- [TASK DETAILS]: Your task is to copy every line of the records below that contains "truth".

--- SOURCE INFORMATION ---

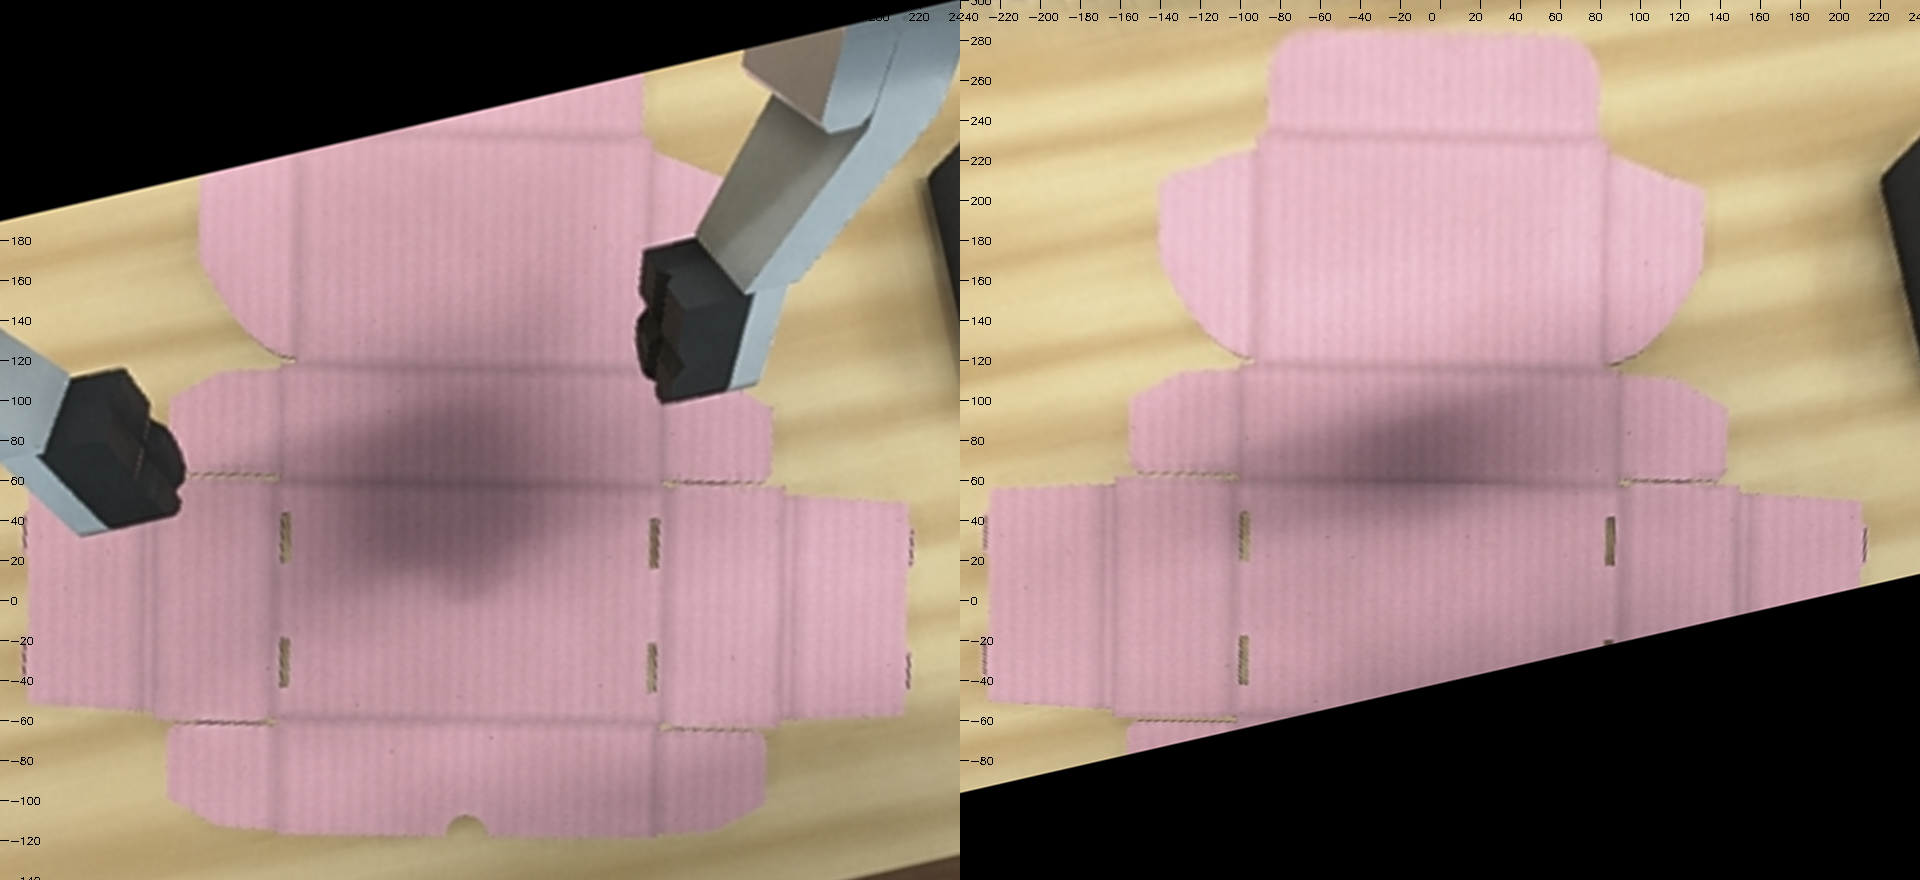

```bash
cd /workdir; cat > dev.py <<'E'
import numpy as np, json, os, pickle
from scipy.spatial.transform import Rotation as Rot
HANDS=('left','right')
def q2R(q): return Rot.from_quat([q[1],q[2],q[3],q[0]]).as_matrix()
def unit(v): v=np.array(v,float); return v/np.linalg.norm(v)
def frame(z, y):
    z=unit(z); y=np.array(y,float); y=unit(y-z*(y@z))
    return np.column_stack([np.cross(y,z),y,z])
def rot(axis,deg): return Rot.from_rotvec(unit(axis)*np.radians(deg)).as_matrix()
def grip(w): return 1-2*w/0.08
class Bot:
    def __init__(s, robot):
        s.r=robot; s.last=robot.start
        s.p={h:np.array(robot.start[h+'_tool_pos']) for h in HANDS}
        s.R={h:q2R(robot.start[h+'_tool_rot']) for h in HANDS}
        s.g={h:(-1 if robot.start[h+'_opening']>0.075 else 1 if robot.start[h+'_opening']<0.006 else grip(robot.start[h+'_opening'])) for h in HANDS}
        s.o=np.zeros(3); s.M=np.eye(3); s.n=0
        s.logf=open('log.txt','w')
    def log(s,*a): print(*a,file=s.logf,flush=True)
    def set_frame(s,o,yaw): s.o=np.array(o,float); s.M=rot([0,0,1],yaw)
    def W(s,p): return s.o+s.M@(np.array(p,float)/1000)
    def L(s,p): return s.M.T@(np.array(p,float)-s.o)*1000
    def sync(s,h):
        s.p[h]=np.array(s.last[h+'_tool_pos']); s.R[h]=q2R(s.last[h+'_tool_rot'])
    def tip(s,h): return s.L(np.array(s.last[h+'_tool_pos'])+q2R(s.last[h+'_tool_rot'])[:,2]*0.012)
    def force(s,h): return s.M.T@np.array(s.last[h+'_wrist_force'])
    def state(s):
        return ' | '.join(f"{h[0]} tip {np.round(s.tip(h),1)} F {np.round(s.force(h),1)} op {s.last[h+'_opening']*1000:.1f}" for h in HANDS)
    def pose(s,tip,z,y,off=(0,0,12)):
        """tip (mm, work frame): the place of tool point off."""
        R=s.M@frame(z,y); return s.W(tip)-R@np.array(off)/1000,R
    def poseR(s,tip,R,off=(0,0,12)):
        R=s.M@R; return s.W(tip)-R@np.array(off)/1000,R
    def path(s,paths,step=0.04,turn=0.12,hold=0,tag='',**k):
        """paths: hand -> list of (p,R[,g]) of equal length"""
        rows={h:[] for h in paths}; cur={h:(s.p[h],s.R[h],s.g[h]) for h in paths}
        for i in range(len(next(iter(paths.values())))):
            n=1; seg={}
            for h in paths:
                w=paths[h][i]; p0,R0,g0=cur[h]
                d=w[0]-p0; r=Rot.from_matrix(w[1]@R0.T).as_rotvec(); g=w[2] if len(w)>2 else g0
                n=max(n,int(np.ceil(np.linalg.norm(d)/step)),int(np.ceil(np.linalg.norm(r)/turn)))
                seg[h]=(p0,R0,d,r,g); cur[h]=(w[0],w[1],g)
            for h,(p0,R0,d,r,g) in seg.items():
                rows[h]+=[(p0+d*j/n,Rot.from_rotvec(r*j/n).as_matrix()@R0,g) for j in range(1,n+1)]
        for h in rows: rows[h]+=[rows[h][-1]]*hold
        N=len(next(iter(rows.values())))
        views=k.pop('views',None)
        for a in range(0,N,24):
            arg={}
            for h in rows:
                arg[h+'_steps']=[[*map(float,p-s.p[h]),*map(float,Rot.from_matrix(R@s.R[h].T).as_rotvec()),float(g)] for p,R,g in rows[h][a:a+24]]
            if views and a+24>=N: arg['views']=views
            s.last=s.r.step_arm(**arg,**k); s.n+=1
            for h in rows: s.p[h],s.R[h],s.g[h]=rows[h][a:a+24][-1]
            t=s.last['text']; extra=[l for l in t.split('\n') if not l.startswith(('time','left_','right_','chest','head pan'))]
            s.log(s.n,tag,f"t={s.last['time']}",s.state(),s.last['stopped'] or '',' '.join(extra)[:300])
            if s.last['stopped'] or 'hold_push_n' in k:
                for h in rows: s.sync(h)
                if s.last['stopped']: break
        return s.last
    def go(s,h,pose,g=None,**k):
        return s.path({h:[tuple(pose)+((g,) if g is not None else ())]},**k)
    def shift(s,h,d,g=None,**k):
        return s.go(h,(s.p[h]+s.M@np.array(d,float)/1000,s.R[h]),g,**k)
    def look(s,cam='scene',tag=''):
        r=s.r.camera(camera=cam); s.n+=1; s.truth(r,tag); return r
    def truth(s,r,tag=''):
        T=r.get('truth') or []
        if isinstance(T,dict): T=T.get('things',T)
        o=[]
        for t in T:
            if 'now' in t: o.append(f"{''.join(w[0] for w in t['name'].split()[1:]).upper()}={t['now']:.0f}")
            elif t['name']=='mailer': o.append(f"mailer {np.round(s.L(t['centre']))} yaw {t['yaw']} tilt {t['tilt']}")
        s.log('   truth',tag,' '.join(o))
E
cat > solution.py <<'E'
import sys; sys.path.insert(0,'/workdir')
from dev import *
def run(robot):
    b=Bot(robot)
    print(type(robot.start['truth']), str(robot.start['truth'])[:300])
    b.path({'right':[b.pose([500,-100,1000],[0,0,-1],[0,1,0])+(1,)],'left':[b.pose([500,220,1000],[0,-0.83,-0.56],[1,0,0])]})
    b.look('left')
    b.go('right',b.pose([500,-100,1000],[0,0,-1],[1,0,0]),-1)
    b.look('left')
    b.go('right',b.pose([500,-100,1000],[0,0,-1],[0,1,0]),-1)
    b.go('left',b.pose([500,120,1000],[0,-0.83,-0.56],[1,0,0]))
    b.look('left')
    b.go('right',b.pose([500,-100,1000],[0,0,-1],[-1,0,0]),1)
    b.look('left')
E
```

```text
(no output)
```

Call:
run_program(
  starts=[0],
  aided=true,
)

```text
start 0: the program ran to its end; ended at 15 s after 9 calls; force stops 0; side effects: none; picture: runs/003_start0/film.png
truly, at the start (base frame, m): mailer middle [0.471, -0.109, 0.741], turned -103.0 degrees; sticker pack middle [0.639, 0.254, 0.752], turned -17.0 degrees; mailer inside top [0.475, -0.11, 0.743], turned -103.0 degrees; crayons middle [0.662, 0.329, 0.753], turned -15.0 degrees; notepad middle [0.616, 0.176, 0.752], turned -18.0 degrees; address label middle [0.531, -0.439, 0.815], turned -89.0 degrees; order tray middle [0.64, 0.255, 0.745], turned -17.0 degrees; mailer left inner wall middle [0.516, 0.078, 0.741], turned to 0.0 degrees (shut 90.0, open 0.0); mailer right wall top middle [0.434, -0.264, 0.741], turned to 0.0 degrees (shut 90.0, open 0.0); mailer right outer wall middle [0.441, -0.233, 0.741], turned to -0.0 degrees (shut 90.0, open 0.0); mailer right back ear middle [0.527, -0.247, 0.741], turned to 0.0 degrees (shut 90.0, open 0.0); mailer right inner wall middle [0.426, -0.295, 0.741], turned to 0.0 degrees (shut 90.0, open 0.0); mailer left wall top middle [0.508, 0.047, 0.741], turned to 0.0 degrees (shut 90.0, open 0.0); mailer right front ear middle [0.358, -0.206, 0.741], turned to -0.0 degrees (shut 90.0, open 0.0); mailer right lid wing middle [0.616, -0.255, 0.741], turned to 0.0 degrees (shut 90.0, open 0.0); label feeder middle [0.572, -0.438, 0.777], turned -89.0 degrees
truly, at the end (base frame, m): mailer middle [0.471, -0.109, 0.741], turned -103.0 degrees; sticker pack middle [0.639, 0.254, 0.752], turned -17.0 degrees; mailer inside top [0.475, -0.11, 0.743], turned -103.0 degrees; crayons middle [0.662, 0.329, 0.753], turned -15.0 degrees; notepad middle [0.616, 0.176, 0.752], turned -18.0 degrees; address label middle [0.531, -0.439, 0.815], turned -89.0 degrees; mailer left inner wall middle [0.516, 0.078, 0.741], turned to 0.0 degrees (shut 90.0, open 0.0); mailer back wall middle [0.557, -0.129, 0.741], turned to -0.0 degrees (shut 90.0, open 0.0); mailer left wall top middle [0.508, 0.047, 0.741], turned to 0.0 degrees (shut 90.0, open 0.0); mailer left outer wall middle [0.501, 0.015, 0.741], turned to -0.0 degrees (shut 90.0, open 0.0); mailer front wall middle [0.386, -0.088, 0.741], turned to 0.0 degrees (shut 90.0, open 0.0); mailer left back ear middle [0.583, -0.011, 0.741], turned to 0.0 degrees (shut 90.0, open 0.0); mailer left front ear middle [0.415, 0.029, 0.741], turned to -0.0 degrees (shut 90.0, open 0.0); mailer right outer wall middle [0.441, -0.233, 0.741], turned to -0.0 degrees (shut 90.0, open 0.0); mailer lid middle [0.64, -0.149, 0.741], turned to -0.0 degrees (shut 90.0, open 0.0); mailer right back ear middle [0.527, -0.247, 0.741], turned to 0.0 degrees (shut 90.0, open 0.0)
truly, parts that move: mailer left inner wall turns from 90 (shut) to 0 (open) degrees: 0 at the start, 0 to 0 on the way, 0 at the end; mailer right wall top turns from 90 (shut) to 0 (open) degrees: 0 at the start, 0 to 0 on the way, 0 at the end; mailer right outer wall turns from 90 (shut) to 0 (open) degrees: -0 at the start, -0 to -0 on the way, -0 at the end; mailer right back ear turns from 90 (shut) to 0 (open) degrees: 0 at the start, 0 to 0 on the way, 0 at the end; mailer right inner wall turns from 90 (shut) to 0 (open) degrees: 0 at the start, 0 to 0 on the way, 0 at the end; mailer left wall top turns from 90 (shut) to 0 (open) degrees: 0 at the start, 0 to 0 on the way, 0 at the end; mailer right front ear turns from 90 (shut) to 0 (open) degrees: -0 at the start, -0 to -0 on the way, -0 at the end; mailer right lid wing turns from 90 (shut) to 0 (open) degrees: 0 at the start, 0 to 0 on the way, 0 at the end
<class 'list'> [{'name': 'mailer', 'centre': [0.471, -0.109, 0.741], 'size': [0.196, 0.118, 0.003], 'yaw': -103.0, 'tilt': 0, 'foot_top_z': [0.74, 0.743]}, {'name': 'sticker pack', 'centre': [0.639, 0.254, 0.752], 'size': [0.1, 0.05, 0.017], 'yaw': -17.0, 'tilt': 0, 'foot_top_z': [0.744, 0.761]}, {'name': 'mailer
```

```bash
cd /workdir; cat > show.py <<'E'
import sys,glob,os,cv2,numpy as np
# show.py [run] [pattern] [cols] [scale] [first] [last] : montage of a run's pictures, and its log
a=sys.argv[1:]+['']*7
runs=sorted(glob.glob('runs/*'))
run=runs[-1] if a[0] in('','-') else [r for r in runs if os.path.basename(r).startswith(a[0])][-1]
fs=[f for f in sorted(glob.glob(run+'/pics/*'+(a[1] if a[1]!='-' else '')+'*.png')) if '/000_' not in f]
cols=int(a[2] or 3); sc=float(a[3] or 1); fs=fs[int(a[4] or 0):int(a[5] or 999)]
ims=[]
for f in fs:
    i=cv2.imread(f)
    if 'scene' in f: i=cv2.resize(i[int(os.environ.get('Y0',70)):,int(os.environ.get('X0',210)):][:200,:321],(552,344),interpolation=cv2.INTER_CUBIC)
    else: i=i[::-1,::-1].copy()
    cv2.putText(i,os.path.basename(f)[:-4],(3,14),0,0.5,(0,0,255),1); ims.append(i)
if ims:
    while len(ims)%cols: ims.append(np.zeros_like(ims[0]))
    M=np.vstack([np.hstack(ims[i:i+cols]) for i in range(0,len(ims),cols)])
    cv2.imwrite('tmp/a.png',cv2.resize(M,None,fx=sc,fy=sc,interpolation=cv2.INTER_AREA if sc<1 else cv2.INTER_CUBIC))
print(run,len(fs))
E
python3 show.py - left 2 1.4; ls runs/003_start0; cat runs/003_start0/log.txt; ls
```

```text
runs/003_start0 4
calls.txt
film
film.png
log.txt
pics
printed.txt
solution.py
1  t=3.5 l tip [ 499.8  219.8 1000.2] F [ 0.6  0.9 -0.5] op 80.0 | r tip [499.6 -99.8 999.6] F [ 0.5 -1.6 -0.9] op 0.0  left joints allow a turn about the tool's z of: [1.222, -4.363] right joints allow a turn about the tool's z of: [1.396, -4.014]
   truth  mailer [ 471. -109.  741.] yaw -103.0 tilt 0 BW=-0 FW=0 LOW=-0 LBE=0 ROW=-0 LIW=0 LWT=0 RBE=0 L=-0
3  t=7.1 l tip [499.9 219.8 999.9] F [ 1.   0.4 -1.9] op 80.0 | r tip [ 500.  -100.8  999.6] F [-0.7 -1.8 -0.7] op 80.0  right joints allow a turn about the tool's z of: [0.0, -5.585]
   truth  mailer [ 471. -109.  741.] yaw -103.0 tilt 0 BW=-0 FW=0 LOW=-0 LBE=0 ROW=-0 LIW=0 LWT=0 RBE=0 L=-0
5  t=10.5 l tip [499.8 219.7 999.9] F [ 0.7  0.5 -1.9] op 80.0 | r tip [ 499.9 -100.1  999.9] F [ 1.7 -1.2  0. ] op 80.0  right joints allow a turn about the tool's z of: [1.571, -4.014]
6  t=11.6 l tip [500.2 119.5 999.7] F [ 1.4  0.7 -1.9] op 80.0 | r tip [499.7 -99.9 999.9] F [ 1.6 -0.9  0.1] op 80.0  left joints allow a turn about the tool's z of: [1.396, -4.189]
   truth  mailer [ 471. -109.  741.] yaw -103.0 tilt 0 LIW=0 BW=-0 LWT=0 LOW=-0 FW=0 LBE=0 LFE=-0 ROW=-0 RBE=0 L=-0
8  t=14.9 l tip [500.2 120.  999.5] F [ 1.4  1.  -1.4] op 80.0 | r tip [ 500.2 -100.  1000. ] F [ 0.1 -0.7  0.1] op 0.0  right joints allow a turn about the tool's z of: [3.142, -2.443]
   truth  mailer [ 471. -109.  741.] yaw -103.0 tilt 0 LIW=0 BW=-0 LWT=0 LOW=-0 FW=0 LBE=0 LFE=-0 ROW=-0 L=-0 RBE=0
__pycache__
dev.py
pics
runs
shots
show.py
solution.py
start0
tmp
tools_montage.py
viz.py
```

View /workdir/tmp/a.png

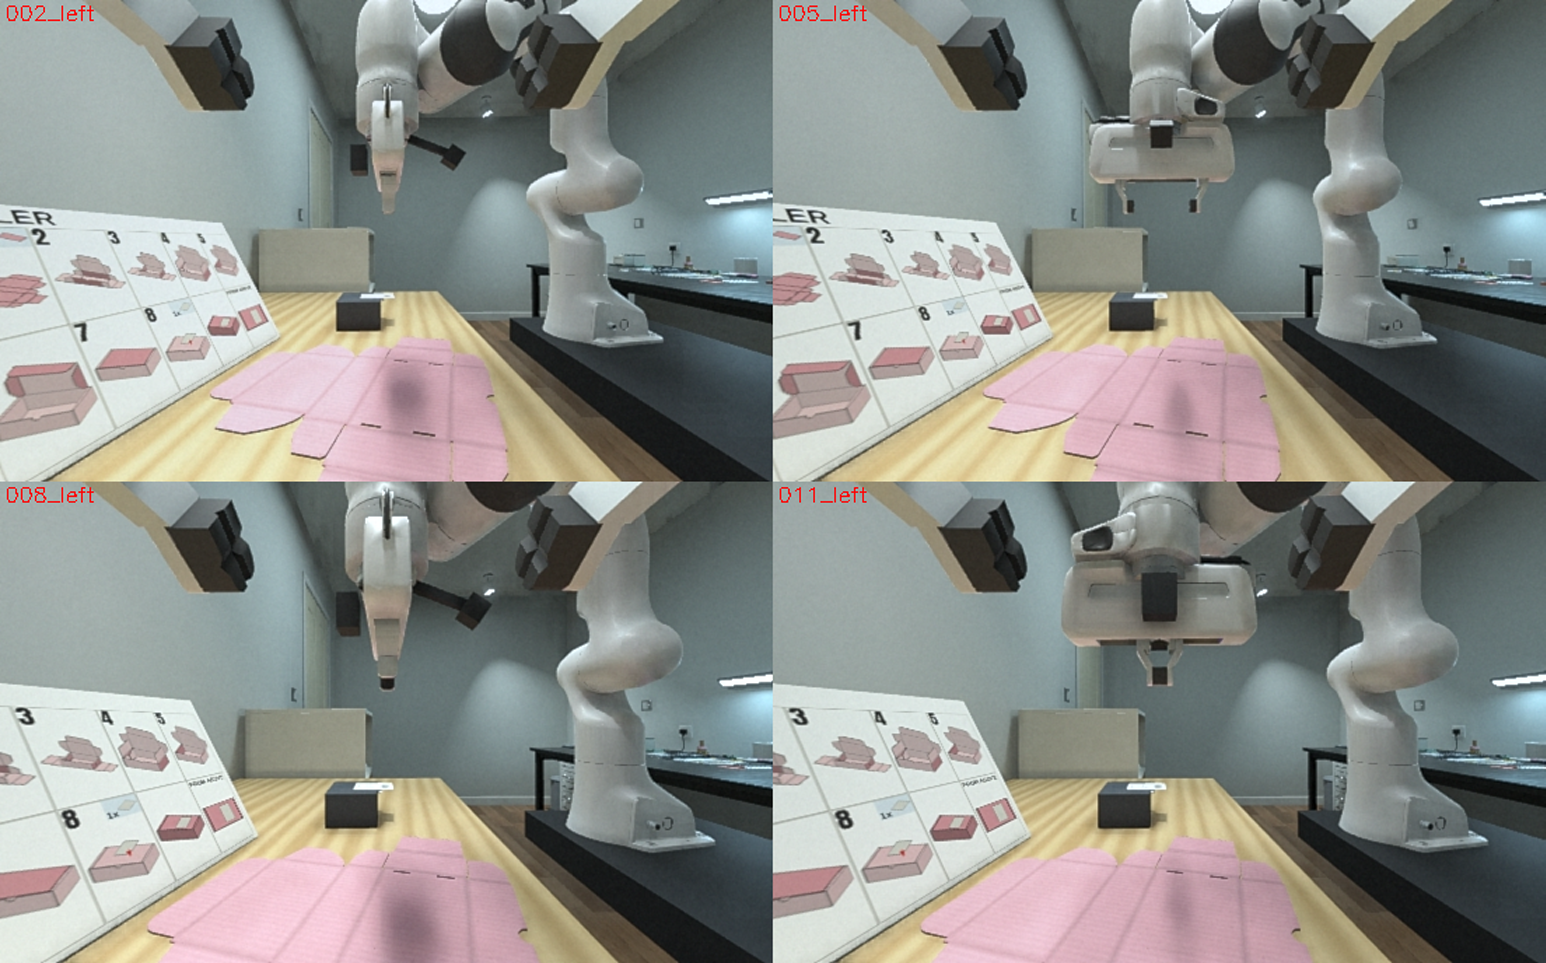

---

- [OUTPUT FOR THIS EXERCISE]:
        r=s.r.camera(camera=cam); s.n+=1; s.truth(r,tag); return r
    def truth(s,r,tag=''):
        T=r.get('truth') or []
        s.log('   truth',tag,' '.join(o))
    print(type(robot.start['truth']), str(robot.start['truth'])[:300])
   truth  mailer [ 471. -109.  741.] yaw -103.0 tilt 0 BW=-0 FW=0 LOW=-0 LBE=0 ROW=-0 LIW=0 LWT=0 RBE=0 L=-0
   truth  mailer [ 471. -109.  741.] yaw -103.0 tilt 0 BW=-0 FW=0 LOW=-0 LBE=0 ROW=-0 LIW=0 LWT=0 RBE=0 L=-0
   truth  mailer [ 471. -109.  741.] yaw -103.0 tilt 0 LIW=0 BW=-0 LWT=0 LOW=-0 FW=0 LBE=0 LFE=-0 ROW=-0 RBE=0 L=-0
   truth  mailer [ 471. -109.  741.] yaw -103.0 tilt 0 LIW=0 BW=-0 LWT=0 LOW=-0 FW=0 LBE=0 LFE=-0 ROW=-0 L=-0 RBE=0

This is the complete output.